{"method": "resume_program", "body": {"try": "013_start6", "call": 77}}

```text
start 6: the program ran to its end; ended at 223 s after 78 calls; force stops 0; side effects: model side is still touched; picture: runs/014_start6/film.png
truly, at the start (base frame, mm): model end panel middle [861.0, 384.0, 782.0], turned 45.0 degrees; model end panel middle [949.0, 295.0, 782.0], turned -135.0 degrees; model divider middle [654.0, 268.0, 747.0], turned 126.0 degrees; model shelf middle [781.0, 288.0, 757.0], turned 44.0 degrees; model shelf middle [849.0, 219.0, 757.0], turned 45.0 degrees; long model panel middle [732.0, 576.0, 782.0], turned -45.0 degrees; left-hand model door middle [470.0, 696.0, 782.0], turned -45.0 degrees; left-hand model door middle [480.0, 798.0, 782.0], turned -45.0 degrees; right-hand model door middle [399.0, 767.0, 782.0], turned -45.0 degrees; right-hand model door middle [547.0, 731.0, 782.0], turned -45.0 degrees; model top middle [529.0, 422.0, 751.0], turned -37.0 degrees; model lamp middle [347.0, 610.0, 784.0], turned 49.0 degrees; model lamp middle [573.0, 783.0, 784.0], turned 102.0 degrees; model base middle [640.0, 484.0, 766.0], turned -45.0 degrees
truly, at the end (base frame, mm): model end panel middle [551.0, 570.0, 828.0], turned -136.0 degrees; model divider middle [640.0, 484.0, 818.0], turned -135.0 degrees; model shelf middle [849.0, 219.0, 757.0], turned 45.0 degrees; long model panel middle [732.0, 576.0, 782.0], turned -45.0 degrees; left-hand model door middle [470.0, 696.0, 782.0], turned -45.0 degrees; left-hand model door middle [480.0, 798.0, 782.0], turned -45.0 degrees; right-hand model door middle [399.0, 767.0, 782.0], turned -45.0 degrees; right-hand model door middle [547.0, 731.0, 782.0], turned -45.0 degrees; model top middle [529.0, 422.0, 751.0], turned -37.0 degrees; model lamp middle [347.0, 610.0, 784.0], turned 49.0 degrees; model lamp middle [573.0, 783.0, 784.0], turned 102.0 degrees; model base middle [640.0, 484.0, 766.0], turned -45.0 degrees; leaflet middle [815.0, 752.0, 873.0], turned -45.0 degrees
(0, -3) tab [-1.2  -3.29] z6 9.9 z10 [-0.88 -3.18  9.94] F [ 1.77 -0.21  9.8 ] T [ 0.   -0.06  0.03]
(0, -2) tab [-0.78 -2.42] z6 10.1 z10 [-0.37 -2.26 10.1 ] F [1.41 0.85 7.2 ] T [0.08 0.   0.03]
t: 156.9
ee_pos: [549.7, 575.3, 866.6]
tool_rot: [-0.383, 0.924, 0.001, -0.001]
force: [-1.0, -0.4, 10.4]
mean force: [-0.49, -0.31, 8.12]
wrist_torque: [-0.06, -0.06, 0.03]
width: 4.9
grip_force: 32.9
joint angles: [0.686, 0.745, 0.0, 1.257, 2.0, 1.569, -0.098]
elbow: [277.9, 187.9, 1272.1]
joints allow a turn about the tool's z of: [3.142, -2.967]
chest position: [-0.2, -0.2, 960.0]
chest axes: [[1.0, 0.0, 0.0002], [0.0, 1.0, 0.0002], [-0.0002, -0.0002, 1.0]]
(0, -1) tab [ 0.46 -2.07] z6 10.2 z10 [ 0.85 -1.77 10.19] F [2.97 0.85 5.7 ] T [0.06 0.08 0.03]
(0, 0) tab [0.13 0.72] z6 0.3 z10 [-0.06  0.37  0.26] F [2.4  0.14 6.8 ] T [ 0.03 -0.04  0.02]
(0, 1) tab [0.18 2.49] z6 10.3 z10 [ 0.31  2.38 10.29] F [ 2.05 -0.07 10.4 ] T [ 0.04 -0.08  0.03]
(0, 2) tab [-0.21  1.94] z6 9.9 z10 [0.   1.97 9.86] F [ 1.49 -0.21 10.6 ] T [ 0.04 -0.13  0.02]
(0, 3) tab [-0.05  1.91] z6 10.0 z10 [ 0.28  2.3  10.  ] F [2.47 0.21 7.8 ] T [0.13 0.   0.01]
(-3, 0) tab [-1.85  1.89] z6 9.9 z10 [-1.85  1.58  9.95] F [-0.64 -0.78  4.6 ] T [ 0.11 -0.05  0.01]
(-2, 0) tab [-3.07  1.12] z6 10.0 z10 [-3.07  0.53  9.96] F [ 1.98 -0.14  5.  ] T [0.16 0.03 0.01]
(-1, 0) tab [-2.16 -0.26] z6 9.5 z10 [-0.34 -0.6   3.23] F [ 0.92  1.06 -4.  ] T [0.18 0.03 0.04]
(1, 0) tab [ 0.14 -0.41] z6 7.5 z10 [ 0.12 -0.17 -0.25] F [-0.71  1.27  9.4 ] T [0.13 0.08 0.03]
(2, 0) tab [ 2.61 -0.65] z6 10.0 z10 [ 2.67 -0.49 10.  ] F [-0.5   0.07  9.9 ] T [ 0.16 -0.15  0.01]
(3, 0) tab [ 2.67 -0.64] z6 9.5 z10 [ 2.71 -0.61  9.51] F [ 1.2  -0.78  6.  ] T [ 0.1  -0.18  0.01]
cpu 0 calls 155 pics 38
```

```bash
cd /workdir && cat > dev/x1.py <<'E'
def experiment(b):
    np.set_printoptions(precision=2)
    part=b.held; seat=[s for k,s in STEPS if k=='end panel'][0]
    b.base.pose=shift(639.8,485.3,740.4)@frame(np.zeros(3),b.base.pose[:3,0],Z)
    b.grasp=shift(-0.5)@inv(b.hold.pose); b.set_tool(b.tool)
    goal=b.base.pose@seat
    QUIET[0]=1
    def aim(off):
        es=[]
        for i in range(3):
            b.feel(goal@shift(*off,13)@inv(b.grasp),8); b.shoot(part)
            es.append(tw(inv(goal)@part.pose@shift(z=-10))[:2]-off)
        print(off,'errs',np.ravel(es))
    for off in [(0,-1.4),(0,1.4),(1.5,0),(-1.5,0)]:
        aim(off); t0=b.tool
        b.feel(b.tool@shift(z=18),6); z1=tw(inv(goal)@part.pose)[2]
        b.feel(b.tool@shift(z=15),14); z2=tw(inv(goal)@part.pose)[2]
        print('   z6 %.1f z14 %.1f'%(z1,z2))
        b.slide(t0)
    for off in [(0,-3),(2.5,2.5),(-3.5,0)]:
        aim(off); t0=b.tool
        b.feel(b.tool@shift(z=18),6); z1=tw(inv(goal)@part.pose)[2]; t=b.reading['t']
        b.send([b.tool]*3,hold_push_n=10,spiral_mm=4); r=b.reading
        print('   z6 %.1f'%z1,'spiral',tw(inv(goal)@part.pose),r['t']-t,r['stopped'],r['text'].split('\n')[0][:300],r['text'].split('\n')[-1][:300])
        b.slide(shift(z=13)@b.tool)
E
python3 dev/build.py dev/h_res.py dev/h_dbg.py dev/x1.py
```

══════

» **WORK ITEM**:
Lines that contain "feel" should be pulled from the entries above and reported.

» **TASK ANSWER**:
            b.feel(goal@shift(*off,13)@inv(b.grasp),8); b.shoot(part)
        b.feel(b.tool@shift(z=18),6); z1=tw(inv(goal)@part.pose)[2]
        b.feel(b.tool@shift(z=15),14); z2=tw(inv(goal)@part.pose)[2]
        b.feel(b.tool@shift(z=18),6); z1=tw(inv(goal)@part.pose)[2]; t=b.reading['t']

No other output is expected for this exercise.